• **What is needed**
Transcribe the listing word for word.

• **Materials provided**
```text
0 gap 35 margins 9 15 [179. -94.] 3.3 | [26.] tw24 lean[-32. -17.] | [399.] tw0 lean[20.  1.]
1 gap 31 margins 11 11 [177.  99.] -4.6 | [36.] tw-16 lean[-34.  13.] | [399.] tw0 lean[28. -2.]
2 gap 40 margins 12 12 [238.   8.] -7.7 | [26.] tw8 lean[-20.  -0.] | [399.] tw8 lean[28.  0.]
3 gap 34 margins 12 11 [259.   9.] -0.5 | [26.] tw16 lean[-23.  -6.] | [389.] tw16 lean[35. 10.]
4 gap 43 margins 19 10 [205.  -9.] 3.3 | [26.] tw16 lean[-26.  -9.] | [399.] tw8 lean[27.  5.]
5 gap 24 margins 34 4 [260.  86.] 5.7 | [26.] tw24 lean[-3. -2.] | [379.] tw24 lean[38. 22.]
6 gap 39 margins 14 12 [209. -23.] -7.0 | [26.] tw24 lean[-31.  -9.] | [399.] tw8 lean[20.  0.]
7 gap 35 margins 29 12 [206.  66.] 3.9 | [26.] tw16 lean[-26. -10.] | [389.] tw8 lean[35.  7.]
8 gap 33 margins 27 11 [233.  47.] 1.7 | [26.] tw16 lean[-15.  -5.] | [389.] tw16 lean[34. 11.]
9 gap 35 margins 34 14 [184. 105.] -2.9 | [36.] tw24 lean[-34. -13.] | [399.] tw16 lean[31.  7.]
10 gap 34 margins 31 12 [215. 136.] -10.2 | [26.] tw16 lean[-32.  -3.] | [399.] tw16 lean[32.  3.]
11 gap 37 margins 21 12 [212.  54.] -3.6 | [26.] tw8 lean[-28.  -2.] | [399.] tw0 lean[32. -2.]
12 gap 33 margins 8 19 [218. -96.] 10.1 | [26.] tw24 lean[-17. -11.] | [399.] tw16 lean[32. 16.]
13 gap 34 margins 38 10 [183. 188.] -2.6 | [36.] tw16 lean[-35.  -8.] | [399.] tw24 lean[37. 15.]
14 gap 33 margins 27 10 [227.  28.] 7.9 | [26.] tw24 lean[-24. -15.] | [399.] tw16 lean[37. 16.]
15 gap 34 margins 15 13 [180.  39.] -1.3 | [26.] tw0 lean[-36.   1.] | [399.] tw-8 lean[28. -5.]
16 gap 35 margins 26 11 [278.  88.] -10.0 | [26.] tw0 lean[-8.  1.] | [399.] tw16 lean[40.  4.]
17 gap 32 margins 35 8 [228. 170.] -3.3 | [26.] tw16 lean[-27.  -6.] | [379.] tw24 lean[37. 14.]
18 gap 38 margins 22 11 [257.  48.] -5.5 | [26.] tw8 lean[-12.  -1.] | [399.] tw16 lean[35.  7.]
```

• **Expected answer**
```text
0 gap 35 margins 9 15 [179. -94.] 3.3 | [26.] tw24 lean[-32. -17.] | [399.] tw0 lean[20.  1.]
1 gap 31 margins 11 11 [177.  99.] -4.6 | [36.] tw-16 lean[-34.  13.] | [399.] tw0 lean[28. -2.]
2 gap 40 margins 12 12 [238.   8.] -7.7 | [26.] tw8 lean[-20.  -0.] | [399.] tw8 lean[28.  0.]
3 gap 34 margins 12 11 [259.   9.] -0.5 | [26.] tw16 lean[-23.  -6.] | [389.] tw16 lean[35. 10.]
4 gap 43 margins 19 10 [205.  -9.] 3.3 | [26.] tw16 lean[-26.  -9.] | [399.] tw8 lean[27.  5.]
5 gap 24 margins 34 4 [260.  86.] 5.7 | [26.] tw24 lean[-3. -2.] | [379.] tw24 lean[38. 22.]
6 gap 39 margins 14 12 [209. -23.] -7.0 | [26.] tw24 lean[-31.  -9.] | [399.] tw8 lean[20.  0.]
7 gap 35 margins 29 12 [206.  66.] 3.9 | [26.] tw16 lean[-26. -10.] | [389.] tw8 lean[35.  7.]
8 gap 33 margins 27 11 [233.  47.] 1.7 | [26.] tw16 lean[-15.  -5.] | [389.] tw16 lean[34. 11.]
9 gap 35 margins 34 14 [184. 105.] -2.9 | [36.] tw24 lean[-34. -13.] | [399.] tw16 lean[31.  7.]
10 gap 34 margins 31 12 [215. 136.] -10.2 | [26.] tw16 lean[-32.  -3.] | [399.] tw16 lean[32.  3.]
11 gap 37 margins 21 12 [212.  54.] -3.6 | [26.] tw8 lean[-28.  -2.] | [399.] tw0 lean[32. -2.]
12 gap 33 margins 8 19 [218. -96.] 10.1 | [26.] tw24 lean[-17. -11.] | [399.] tw16 lean[32. 16.]
13 gap 34 margins 38 10 [183. 188.] -2.6 | [36.] tw16 lean[-35.  -8.] | [399.] tw24 lean[37. 15.]
14 gap 33 margins 27 10 [227.  28.] 7.9 | [26.] tw24 lean[-24. -15.] | [399.] tw16 lean[37. 16.]
15 gap 34 margins 15 13 [180.  39.] -1.3 | [26.] tw0 lean[-36.   1.] | [399.] tw-8 lean[28. -5.]
16 gap 35 margins 26 11 [278.  88.] -10.0 | [26.] tw0 lean[-8.  1.] | [399.] tw16 lean[40.  4.]
17 gap 32 margins 35 8 [228. 170.] -3.3 | [26.] tw16 lean[-27.  -6.] | [379.] tw24 lean[37. 14.]
18 gap 38 margins 22 11 [257.  48.] -5.5 | [26.] tw8 lean[-12.  -1.] | [399.] tw16 lean[35.  7.]
```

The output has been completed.